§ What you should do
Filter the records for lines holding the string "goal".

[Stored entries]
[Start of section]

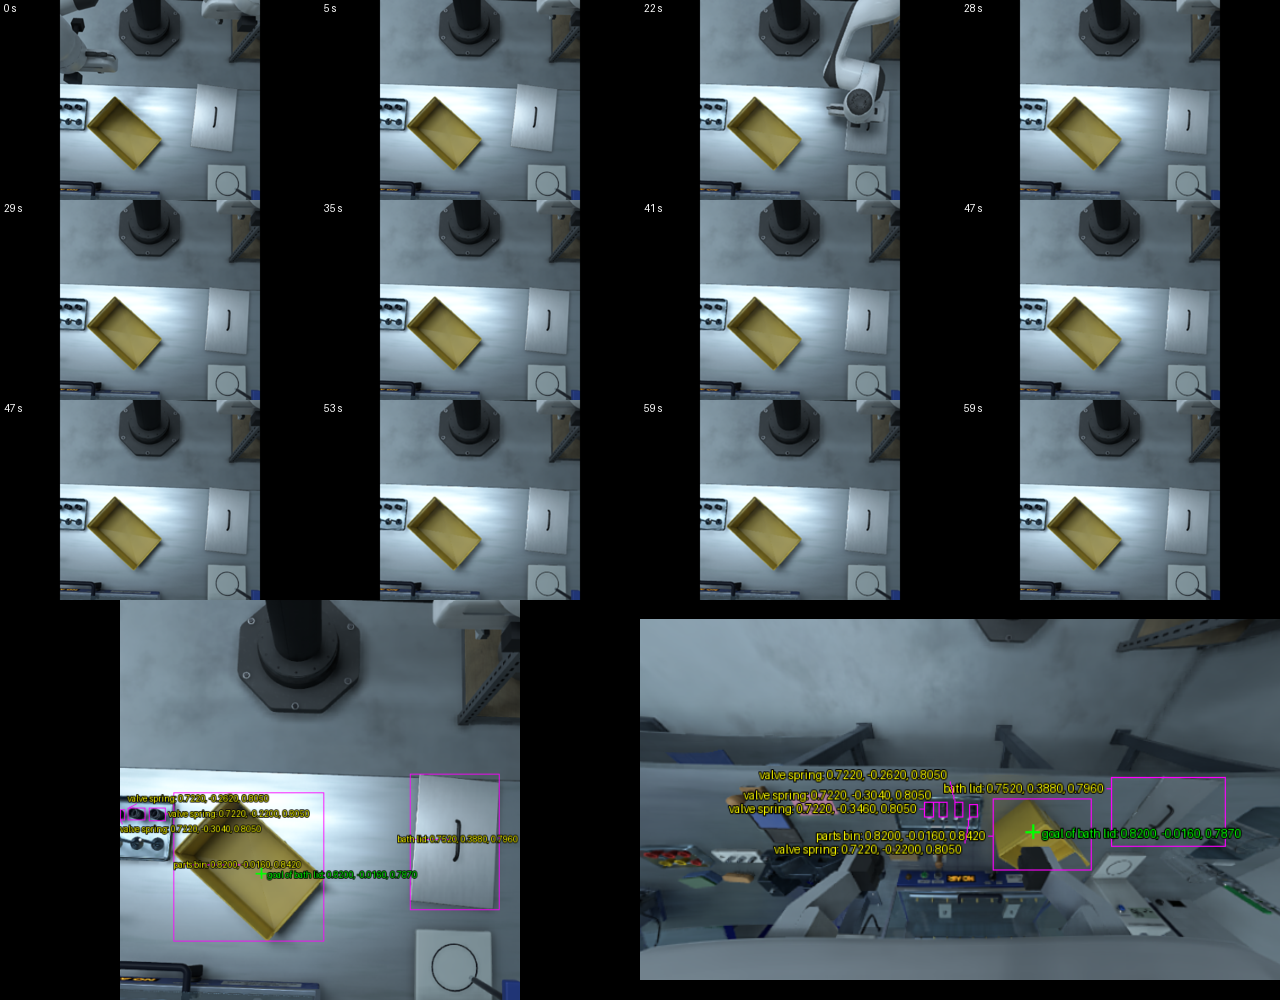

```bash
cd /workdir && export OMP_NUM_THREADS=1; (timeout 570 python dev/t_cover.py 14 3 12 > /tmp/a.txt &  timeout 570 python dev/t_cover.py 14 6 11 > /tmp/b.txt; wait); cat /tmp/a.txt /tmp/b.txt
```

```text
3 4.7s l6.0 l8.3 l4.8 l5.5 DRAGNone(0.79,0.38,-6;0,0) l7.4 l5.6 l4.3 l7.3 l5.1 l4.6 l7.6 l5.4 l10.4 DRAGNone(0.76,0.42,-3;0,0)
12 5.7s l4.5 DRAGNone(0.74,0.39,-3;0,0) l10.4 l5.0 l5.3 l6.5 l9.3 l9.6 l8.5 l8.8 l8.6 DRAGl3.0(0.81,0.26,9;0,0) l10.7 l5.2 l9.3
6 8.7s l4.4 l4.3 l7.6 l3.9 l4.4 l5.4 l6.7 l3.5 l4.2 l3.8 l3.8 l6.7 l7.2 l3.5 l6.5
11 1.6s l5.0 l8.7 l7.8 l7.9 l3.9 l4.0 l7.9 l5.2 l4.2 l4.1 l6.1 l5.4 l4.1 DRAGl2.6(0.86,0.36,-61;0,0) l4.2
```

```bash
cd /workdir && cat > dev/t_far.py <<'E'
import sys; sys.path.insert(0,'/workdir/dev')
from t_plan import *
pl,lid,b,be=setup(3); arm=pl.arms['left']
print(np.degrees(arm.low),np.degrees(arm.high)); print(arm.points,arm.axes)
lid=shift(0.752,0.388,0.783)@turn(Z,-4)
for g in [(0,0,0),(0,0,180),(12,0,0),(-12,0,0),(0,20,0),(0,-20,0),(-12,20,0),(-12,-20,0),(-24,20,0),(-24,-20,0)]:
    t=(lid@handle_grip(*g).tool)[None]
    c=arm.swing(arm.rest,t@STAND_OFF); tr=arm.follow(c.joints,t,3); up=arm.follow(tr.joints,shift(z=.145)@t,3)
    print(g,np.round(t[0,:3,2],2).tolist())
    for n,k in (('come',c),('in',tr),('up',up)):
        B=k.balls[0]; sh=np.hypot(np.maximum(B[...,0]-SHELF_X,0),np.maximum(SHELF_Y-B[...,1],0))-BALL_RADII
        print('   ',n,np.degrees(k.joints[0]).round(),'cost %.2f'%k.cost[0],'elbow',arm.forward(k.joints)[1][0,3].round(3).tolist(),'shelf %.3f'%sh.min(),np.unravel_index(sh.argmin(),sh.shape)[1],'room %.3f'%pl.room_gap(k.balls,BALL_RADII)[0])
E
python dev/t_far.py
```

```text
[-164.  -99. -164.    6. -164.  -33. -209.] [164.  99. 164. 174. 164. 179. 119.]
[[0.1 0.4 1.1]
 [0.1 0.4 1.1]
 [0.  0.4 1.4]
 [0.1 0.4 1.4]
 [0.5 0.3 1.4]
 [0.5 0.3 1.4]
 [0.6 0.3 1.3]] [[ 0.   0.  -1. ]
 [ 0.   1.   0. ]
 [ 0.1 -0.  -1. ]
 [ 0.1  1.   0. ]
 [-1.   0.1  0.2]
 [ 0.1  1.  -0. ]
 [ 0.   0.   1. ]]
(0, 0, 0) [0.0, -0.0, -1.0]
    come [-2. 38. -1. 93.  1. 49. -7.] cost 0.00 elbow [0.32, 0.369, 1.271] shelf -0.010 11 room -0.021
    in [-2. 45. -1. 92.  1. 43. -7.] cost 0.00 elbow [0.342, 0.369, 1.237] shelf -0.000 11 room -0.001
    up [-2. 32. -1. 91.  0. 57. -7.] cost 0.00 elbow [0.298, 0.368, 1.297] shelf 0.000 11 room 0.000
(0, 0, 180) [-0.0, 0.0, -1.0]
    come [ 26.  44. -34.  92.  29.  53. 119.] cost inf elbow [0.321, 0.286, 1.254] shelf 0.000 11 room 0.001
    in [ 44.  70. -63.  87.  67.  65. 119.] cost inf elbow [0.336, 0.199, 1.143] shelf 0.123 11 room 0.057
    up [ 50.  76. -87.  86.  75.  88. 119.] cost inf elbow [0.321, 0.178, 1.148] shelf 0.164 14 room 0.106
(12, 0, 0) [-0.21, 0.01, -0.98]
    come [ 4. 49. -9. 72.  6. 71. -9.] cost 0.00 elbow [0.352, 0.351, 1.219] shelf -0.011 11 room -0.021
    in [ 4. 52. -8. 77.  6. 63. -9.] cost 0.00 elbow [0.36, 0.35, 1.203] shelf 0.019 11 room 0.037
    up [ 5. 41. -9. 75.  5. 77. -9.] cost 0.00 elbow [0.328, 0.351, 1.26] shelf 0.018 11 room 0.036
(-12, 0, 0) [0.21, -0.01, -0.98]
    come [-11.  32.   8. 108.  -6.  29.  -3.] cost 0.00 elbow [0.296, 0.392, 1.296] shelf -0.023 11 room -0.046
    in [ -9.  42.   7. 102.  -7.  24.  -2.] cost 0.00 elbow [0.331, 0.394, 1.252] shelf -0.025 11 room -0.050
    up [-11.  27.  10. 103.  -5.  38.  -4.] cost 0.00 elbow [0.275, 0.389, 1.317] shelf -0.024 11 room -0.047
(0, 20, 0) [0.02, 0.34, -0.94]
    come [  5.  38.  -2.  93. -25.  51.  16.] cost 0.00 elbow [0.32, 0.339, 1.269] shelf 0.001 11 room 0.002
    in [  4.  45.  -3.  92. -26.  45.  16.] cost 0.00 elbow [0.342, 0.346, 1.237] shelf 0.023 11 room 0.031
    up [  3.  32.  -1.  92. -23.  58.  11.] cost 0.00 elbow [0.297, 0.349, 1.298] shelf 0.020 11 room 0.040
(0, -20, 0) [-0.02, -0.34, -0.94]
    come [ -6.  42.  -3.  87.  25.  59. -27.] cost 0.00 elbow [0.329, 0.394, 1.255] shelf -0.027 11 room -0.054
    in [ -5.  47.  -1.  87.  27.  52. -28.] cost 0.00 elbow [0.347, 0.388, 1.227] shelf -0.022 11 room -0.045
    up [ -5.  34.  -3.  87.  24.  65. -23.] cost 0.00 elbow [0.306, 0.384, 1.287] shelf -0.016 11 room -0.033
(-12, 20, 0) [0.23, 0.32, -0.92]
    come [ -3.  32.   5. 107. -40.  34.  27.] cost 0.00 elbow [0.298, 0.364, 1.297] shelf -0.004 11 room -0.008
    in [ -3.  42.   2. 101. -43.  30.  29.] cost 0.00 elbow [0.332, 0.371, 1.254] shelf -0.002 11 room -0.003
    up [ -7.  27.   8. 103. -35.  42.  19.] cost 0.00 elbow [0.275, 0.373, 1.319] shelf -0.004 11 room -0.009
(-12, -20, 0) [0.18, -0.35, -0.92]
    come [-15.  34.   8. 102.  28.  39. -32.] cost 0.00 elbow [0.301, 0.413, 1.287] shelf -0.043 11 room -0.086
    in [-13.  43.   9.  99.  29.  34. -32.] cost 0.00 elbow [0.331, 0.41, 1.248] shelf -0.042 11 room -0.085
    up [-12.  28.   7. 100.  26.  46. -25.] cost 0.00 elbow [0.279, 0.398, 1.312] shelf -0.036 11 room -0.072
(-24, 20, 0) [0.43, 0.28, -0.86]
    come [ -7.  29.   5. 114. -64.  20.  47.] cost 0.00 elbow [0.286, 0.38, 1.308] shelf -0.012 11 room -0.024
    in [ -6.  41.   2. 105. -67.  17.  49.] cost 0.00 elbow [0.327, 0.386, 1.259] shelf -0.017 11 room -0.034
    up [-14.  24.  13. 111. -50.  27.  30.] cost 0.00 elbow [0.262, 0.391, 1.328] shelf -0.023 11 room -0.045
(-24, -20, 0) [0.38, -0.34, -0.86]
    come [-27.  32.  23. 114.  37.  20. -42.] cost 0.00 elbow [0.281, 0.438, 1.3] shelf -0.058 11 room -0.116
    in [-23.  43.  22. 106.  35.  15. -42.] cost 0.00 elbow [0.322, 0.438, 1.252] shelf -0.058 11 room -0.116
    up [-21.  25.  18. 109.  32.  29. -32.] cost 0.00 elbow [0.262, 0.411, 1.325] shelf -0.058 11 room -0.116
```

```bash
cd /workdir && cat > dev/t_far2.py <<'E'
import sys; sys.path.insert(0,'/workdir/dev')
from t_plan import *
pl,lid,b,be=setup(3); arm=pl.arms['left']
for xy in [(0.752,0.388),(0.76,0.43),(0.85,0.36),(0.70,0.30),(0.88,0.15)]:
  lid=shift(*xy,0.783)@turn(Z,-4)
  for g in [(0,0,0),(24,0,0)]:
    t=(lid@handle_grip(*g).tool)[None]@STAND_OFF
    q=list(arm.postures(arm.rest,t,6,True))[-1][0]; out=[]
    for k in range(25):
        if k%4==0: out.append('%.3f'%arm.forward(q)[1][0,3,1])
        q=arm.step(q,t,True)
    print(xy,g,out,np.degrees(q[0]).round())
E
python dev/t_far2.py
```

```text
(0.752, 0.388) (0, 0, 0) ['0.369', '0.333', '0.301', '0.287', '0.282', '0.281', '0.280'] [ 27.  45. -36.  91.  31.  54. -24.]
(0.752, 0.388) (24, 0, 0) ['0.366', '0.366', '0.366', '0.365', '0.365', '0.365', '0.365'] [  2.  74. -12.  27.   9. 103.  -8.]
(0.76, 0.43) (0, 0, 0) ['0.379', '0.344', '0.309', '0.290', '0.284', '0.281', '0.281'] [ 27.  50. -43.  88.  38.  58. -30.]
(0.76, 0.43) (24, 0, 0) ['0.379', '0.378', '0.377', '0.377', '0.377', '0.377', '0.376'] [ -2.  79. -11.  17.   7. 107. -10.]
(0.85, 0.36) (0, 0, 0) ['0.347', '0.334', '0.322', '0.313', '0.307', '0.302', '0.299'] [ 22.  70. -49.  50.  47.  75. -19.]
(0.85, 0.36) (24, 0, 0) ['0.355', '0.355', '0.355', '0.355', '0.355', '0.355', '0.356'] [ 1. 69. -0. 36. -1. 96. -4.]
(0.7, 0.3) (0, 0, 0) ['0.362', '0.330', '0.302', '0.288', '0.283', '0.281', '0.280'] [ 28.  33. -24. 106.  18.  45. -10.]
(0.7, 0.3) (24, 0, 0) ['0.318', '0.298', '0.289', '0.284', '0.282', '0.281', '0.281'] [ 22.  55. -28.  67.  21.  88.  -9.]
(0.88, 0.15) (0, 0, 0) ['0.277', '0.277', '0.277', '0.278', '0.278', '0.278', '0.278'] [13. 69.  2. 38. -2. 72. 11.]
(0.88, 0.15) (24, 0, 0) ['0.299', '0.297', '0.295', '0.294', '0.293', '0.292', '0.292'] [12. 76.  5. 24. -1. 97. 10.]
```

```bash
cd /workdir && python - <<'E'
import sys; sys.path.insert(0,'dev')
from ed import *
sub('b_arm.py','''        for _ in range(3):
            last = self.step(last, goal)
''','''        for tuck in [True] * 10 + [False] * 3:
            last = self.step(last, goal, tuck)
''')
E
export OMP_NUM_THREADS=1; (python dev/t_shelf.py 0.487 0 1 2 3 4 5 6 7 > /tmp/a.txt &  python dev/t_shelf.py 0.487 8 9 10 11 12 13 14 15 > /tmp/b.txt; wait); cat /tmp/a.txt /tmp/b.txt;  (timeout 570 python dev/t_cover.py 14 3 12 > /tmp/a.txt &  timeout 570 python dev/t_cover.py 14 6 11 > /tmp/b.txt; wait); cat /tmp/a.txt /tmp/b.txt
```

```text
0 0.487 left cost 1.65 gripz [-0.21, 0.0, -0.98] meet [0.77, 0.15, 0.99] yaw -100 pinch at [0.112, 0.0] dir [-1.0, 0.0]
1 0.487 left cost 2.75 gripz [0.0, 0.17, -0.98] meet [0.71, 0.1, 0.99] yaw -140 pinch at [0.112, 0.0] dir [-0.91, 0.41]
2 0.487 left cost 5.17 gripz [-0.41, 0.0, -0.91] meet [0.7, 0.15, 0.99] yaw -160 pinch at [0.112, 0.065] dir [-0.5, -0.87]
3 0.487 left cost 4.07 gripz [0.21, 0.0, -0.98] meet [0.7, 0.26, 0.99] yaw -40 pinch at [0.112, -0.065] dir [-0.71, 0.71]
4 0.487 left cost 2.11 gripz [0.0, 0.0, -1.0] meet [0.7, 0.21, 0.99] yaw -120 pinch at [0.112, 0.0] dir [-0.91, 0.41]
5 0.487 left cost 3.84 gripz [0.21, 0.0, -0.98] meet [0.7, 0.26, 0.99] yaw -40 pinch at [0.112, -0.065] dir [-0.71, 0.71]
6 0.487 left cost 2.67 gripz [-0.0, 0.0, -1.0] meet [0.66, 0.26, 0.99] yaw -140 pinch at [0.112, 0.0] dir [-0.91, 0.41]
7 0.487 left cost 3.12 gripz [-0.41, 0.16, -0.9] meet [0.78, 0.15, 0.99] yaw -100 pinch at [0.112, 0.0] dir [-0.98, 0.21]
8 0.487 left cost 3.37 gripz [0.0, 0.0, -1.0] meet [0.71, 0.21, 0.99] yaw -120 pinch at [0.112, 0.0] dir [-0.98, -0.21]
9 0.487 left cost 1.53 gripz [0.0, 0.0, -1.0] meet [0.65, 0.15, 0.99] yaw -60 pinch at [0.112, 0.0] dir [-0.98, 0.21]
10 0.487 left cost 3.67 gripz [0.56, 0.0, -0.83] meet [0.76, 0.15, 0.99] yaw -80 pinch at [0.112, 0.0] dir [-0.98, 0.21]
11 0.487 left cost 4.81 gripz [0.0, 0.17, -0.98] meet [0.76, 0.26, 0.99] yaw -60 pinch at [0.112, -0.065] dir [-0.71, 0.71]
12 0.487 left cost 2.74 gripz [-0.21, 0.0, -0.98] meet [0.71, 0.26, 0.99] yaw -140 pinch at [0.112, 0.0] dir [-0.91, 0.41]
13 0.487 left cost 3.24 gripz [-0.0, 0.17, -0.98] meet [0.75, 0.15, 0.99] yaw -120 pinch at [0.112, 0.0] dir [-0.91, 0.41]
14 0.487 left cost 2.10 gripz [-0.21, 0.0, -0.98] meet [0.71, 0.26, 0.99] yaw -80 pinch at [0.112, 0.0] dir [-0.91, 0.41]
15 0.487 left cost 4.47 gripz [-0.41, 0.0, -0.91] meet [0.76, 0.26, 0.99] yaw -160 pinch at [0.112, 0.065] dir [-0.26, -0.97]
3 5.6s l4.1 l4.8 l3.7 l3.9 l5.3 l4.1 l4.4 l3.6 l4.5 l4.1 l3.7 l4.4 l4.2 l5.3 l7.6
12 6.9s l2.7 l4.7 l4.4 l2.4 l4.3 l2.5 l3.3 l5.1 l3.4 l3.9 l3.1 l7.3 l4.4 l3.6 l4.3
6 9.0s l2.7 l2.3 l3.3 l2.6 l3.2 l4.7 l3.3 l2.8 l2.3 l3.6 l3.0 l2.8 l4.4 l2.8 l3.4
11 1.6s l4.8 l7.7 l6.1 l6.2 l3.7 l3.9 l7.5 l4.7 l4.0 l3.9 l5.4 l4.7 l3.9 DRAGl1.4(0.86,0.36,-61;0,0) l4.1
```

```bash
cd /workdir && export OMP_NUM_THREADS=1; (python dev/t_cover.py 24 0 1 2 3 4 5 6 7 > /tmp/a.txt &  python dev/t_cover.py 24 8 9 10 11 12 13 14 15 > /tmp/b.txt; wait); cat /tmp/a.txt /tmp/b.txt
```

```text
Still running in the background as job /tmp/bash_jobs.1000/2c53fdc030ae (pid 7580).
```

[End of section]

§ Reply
            last = self.step(last, goal)
            last = self.step(last, goal, tuck)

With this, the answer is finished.